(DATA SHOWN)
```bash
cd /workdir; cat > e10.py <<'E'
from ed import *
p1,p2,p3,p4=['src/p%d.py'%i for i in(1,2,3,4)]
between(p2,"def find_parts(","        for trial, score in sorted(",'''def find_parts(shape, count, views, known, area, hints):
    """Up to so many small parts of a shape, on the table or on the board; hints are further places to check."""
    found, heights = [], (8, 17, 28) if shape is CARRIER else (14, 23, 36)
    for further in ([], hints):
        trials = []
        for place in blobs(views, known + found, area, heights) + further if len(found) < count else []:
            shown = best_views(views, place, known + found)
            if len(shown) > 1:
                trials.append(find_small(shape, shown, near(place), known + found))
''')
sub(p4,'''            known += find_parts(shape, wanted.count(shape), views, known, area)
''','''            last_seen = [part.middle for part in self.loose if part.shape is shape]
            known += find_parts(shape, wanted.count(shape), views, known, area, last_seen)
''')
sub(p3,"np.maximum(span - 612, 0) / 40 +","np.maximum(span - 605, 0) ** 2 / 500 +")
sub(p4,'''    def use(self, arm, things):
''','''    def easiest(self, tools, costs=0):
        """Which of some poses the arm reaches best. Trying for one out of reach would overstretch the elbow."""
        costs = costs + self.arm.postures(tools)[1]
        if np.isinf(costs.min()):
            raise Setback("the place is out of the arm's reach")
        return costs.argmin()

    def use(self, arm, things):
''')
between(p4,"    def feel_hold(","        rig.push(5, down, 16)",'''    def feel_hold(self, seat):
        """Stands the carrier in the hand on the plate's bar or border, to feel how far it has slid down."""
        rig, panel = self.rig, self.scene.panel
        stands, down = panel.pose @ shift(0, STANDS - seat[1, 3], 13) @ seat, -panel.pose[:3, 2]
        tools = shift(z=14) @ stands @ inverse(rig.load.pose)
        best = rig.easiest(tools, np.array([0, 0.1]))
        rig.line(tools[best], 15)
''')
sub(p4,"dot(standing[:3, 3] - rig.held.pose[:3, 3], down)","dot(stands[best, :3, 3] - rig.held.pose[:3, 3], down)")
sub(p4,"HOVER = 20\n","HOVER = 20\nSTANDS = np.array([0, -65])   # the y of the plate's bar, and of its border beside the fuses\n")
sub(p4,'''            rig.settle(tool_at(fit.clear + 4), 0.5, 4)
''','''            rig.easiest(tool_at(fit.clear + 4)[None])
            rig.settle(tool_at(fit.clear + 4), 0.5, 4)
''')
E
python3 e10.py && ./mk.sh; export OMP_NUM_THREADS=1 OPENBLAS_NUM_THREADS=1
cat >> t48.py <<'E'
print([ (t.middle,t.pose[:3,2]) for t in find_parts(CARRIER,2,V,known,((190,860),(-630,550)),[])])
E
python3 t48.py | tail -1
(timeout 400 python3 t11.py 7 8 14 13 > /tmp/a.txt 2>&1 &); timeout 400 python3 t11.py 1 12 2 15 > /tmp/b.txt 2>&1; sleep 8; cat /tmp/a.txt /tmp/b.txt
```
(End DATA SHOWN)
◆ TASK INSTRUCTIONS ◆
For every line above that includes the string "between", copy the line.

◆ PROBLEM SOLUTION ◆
between(p2,"def find_parts(","        for trial, score in sorted(",'''def find_parts(shape, count, views, known, area, hints):
between(p4,"    def feel_hold(","        rig.push(5, down, 16)",'''    def feel_hold(self, seat):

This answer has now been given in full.